Em Pulsares (Ed. Lentes), Nelson Job apresenta sua “neoficção científica tropicalista”, tendo o Brasil como pano de fundo.
Histórias da América Latina em 100 Fotos (Ed. Bazar do Tempo), de Paulo Antonio Paranaguá, ilumina os bastidores da fotografia em um continente em ebulição.
Tênebra 2 (Ed. Fósforo), obra organizada por Júlio França e Oscar Nestarez, retira o terror brasileiro das sombras, reunindo 38 histórias do gênero escritas por grandes nomes da literatura brasileira, como Rachel de Queiroz, Clarice Lispector, Mário de Andrade, Lima Barreto, entre outros.
Sangue e Ruínas: A última Guerra Imperial 1931-1945 (Companhia das Letras), escrito pelo renomado historiador britânico Richard Overy, defende que a Segunda Guerra Mundial começou em 1931, com as conquistas japonesas na China – e não com a invasão alemã à Polônia.
A Biblioteca do Censor de Livros (Ed. Instante), de Bothayana Al-Essa, faz uma reflexão sobre a censura que tem sido imposta a livros, autores e leitores.
O Cinema de Walter Hugo Khouri (Ed. Cosac), de Donny Correia, faz um estudo crítico sobre a obra do cineasta paulista, incluindo filmografia com fichas técnicas, sinopses, reprodução de pôsteres e fotogramas.
A Hora Mágica (Ed. Patuá), de Carlos Messias, constrói habilmente a história de um psiquiatra que sofre de transtorno depressivo.
Morrendo de Rir (Ed. Arquipélago), de Elvira Vigna, tratando de memórias de infância a crises políticas, mostra o poder da concisão e do lirismo para lidar com os atropelos e as glórias do Brasil.
Não Jogue Fora um Homem Bom Desses (Ed. Faria e Silva), de Ana Emília Cardoso, faz uma radiografia bem-humorada dos sentimentos por trás de um divórcio.

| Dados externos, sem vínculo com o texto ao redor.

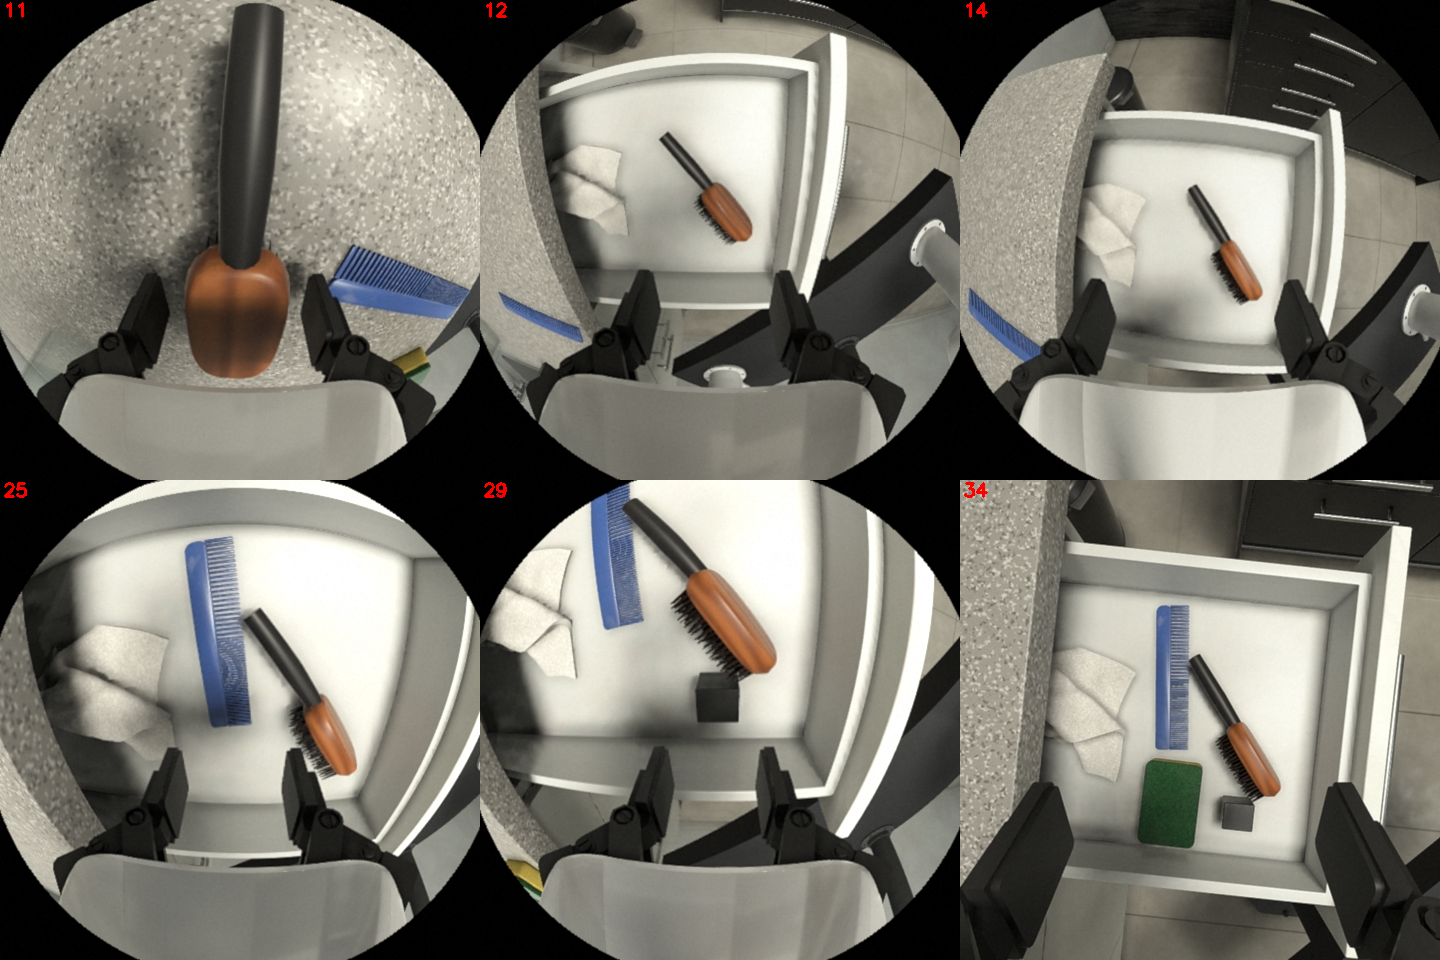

Os Trabalhos e os Dias do Kim (A juventude comunista alemã), escrita em 1929 por Olga Benário, teve a edição organizada pela filha Anita Leocádia Prestes, com a ajuda do saudoso cineasta Silvio Tendler.
Anjos (Ed. FTD), coletânea de poemas de Roseana Murray, com ilustrações de Fayga Ostrower, evoca os anjos que habitam a memória, a natureza e o cotidiano.
Cruzando a leveza da infância com diversos temas atuais, Manoela Queiroz Bacelar e Fernando França lançaram 12 Coisas Que a Criança Sabe Que Existem (Ed. Armazém da Cultura).
Conversa Infinita (Ed. Quina) é o resultado de anos de pesquisa do psicanalista argentino Mariano Horenstein, entrevistando artistas e intelectuais, tendo como tema a mesma questão: como foi sua experiência com a psicanálise.